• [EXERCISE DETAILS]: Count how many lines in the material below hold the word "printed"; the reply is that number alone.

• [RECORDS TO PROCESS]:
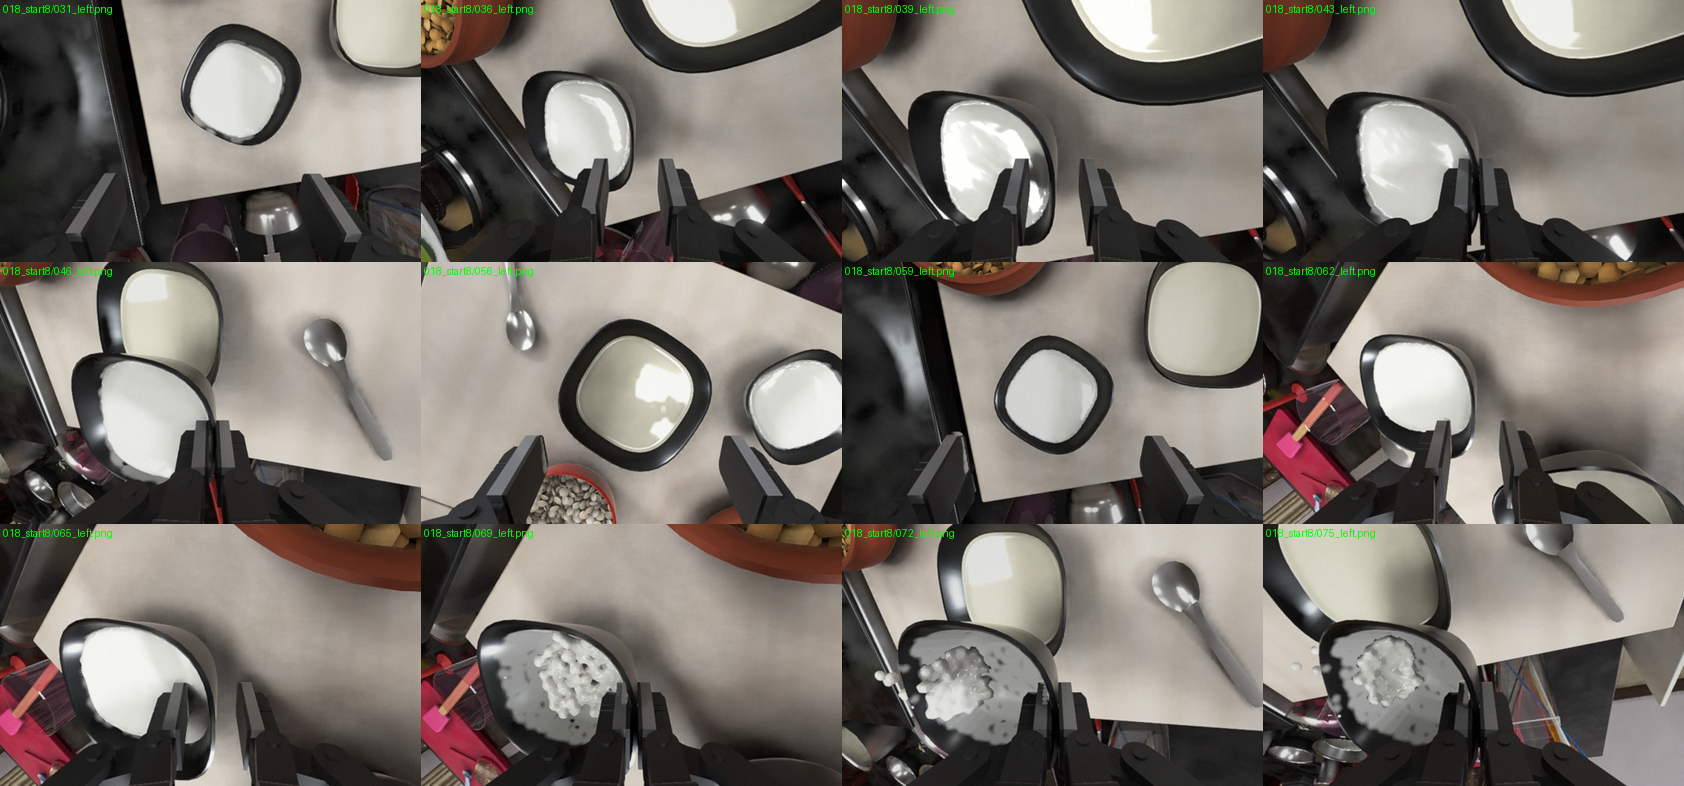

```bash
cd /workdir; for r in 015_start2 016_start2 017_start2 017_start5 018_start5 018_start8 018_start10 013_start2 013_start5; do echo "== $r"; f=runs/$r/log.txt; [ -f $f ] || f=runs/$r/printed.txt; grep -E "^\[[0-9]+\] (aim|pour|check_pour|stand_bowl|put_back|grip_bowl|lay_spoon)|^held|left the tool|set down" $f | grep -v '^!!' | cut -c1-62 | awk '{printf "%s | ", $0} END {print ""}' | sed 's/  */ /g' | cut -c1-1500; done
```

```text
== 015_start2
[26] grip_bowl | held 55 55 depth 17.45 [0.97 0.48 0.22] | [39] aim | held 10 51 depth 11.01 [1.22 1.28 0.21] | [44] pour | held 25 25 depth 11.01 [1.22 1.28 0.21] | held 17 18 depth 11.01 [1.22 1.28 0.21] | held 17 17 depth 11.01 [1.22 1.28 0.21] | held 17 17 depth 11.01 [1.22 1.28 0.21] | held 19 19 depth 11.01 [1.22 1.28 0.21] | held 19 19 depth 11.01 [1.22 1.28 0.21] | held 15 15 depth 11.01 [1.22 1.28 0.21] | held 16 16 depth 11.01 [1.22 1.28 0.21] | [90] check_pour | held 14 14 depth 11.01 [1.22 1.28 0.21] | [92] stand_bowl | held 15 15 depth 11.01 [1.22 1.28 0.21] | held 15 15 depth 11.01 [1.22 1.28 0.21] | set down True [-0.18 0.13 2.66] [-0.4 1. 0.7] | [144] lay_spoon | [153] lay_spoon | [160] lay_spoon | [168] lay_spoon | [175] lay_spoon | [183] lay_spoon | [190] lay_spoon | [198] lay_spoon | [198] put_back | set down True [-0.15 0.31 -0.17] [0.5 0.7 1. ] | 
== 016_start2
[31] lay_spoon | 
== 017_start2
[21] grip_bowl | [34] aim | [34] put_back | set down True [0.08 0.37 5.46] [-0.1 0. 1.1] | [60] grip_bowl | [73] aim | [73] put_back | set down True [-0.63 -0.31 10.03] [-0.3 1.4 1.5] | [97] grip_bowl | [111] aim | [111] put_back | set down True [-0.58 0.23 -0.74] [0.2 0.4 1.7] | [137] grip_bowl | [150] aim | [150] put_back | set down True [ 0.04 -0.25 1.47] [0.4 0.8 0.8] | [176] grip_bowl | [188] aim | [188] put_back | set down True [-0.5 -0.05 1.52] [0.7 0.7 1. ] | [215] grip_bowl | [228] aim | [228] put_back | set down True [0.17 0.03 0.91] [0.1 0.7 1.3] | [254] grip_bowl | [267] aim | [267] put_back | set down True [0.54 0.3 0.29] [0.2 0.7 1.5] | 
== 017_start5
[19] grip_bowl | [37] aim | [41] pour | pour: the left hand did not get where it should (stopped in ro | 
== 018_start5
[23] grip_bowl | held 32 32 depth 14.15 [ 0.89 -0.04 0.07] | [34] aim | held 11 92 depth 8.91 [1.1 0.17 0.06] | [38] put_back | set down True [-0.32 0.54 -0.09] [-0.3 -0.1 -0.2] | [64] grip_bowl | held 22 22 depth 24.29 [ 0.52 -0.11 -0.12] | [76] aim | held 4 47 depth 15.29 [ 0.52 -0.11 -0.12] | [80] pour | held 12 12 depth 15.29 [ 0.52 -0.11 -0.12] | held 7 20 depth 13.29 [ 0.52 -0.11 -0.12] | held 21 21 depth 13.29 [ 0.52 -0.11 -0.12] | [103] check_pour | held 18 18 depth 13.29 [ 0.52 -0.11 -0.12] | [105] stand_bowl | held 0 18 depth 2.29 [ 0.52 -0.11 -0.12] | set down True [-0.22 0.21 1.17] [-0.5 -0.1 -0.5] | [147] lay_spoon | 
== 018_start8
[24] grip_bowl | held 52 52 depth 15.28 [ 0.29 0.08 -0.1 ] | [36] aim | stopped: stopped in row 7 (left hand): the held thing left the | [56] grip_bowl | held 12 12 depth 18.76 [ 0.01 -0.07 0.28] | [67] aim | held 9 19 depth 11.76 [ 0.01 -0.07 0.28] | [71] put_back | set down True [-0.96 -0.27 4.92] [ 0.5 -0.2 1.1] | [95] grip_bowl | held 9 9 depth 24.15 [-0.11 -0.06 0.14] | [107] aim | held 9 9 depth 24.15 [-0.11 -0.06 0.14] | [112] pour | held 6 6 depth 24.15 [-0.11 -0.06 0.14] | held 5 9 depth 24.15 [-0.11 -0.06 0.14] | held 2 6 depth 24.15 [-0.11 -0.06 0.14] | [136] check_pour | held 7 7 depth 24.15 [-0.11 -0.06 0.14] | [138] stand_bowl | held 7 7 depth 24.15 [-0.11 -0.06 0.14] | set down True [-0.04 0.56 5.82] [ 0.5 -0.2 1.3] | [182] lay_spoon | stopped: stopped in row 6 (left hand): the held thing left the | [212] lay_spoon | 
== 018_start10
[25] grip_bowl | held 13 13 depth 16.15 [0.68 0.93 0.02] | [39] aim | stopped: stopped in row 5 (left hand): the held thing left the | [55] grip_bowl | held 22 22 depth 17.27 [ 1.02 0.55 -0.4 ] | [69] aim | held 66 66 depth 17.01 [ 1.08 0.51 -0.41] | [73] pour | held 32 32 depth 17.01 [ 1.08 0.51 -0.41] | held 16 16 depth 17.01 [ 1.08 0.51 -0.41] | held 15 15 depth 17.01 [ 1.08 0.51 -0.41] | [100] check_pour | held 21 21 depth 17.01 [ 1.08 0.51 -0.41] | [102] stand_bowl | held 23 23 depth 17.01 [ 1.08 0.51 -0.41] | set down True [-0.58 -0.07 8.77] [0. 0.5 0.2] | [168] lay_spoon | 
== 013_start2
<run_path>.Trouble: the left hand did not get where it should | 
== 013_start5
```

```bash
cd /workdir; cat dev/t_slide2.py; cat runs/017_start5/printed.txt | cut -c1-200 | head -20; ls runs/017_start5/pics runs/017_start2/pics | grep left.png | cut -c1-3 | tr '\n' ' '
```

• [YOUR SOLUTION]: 2